—Tu n'as pas compris que c'était un mensonge... pour ne pas t'attrister. Allons, viens, chiquito, ne sois pas défiant comme cela. J'en ai aimé d'autres; et puis après, qu'importe, puisque c'est fini? Un jour quand nous nous quitterons...

—Ne dis pas cela, m'écriai-je.

—Tout passe! un jour...

Elle ne put achever; un sanglot étouffa sa voix. Elle étendit les mains, m'attira sur son sein, me murmura tout bas à l'oreille:

—Jamais, jamais, mon amour!...

Je la remerciai, les yeux humides. Le lendemain, je lui apportai le collier qu'elle avait refusé.

—Comme souvenir de moi, quand nous nous séparerons, lui dis-je.

D'abord elle se concentra dans un silence indigné. Ensuite, elle fit un geste magnifique. Elle essaya de jeter le collier par la fenêtre. Je retins son bras. Je la suppliai de ne pas me faire une telle offense, de garder le bijou. Elle m'obéit en souriant.
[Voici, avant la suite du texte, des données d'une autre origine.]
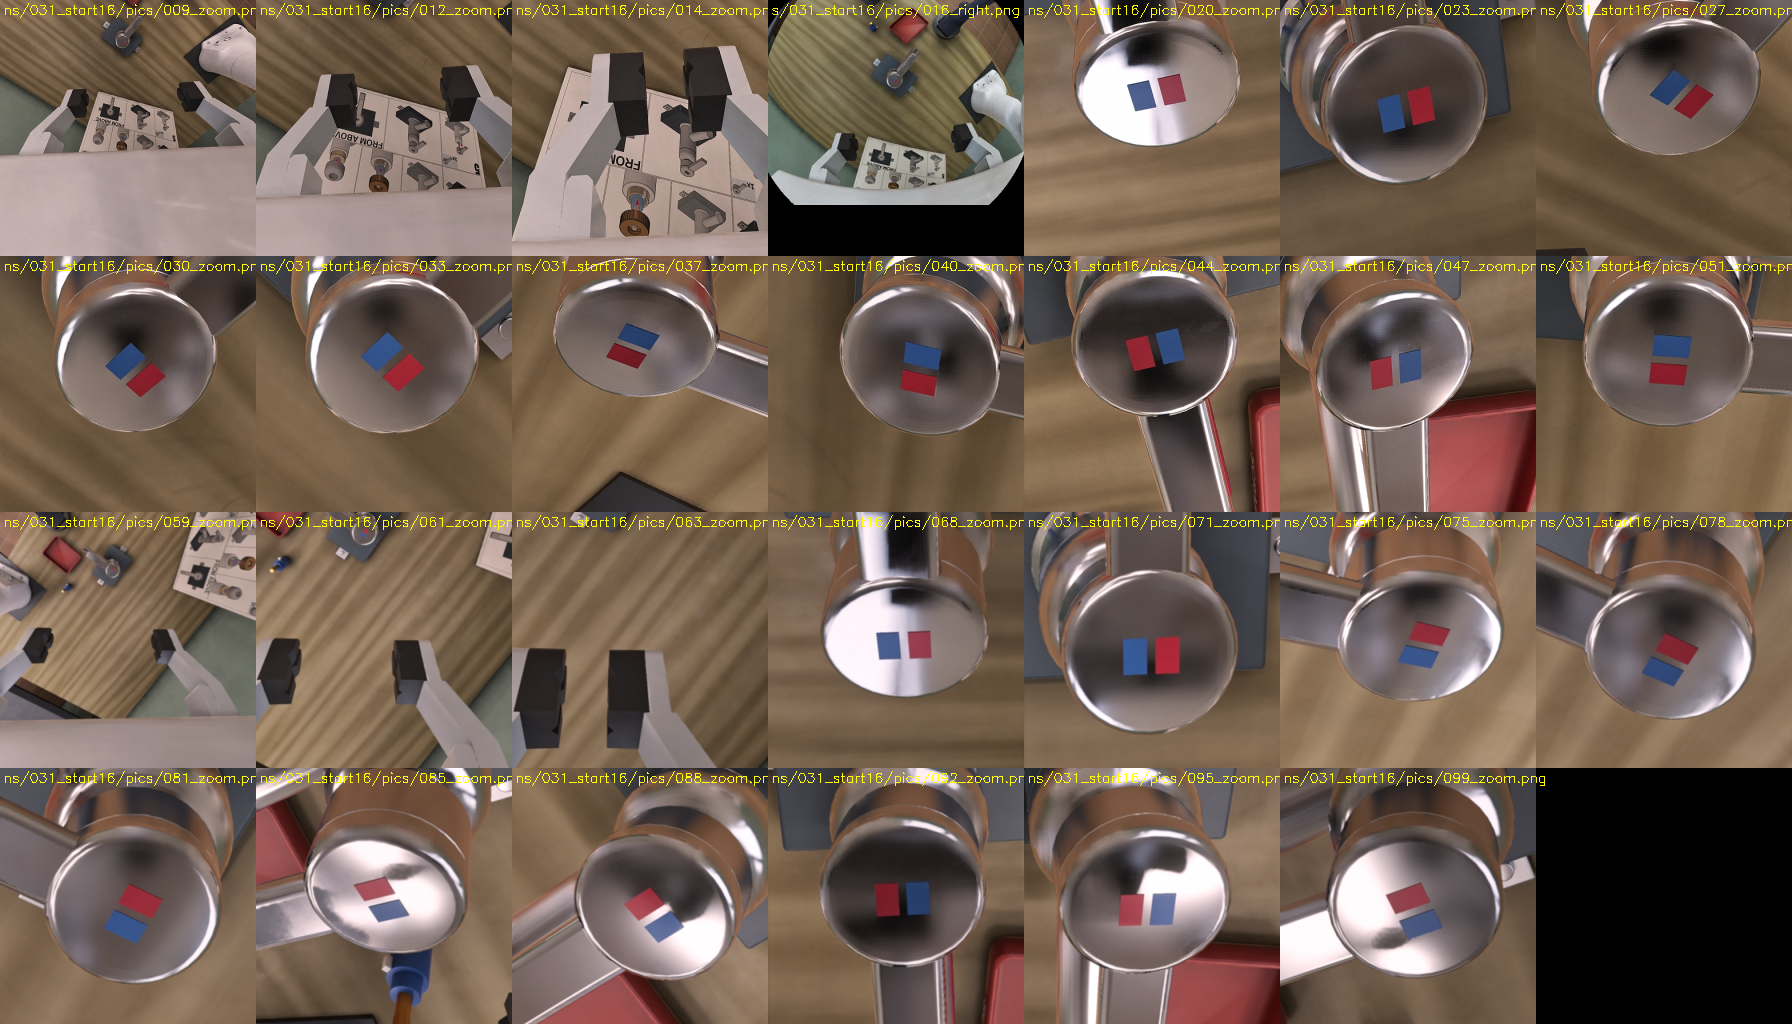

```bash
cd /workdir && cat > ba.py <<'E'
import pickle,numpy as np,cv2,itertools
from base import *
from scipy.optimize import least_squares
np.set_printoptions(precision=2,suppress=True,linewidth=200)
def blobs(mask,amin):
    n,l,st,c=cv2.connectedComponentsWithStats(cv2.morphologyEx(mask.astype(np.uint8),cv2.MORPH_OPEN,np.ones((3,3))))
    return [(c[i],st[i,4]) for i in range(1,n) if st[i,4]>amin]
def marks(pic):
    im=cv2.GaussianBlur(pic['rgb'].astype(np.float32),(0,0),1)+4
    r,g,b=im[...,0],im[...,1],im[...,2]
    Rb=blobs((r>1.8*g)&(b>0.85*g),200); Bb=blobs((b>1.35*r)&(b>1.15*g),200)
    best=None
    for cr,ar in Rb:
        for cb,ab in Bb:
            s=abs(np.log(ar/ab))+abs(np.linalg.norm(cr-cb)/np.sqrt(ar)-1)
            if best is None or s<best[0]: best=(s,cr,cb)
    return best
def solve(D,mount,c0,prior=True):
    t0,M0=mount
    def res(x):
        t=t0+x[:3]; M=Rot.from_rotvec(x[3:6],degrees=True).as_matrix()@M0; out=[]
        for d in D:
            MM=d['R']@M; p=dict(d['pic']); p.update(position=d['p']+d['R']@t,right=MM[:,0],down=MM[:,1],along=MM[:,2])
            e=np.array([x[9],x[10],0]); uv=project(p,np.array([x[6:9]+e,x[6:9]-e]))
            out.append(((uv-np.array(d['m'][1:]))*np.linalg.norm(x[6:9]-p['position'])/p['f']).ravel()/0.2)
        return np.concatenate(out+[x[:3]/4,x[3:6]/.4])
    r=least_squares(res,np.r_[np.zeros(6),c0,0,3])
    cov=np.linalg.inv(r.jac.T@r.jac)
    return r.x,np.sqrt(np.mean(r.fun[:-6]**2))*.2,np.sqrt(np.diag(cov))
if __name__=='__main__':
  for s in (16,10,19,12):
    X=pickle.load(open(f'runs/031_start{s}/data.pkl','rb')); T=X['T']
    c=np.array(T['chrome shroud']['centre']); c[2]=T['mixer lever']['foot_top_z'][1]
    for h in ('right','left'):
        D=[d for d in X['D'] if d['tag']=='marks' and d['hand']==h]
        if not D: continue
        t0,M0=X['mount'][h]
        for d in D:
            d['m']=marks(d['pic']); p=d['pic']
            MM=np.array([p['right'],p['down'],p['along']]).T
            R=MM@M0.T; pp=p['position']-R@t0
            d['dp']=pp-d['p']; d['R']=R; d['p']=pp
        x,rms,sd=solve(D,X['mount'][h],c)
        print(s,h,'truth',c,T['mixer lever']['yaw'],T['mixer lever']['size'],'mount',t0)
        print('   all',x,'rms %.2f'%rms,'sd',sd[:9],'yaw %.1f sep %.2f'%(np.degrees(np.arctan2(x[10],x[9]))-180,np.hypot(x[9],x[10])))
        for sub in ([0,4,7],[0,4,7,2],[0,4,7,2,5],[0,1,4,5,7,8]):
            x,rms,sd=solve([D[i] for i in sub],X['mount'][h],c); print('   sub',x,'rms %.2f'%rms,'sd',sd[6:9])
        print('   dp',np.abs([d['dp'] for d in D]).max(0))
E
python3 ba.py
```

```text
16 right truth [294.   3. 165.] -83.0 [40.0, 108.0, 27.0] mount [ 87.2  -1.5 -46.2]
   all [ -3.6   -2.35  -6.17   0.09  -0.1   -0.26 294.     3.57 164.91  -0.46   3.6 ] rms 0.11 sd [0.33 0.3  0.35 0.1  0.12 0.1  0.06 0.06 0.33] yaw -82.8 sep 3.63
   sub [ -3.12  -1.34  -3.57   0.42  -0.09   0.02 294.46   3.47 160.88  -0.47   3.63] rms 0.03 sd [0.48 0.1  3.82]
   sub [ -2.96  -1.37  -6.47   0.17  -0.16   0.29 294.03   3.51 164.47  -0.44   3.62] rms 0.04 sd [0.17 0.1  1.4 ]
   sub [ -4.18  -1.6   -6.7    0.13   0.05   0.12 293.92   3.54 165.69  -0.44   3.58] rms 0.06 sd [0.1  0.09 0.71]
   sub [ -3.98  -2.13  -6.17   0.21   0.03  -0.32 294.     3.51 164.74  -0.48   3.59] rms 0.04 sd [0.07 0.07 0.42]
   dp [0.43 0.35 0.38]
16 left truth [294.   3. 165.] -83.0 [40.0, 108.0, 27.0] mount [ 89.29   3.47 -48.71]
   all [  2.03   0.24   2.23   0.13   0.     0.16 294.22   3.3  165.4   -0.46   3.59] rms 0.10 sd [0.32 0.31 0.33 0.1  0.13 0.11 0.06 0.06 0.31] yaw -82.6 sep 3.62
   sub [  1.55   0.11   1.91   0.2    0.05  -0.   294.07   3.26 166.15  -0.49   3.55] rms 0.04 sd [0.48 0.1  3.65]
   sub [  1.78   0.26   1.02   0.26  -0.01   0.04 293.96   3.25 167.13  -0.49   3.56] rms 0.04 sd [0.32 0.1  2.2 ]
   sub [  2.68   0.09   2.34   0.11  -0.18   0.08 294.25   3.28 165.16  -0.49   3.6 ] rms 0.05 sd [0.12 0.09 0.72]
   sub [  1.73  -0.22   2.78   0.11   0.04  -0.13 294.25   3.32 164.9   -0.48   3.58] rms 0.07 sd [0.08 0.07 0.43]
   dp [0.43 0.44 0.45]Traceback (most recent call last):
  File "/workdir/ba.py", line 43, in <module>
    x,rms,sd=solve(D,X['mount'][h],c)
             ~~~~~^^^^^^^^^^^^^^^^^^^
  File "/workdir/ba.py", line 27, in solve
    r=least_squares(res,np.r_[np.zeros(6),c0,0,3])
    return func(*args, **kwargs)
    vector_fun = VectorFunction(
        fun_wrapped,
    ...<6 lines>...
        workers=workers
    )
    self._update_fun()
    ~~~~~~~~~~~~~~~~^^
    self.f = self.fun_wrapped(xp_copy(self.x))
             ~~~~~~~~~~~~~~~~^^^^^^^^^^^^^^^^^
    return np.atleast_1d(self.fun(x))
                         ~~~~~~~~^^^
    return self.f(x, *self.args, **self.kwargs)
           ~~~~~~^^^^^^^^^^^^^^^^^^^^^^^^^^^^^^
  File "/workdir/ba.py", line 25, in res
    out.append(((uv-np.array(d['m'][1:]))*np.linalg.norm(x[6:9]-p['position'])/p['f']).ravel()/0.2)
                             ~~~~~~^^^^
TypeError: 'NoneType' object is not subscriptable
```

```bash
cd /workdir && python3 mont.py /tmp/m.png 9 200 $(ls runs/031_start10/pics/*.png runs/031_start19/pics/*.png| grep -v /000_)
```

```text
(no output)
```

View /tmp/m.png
D'ailleurs elle me payait largement de mes sacrifices. Elle devinait mes plus secrets désirs; elle les prévenait tout naturellement, par une espèce de nécessité affective, par une fatalité de sa conscience. Jamais le désir n'était raisonnable; c'était pur caprice, simple enfantillage. Je la voulais vêtue d'une certaine manière, parée de telle et telle façon; j'exigeais qu'elle mît ce vêtement et non un autre, qu'elle vînt se promener. Il en était ainsi du reste. Elle consentait à tout, souriante et bavarde.

—Quel être extraordinaire lu fais! me disait-elle.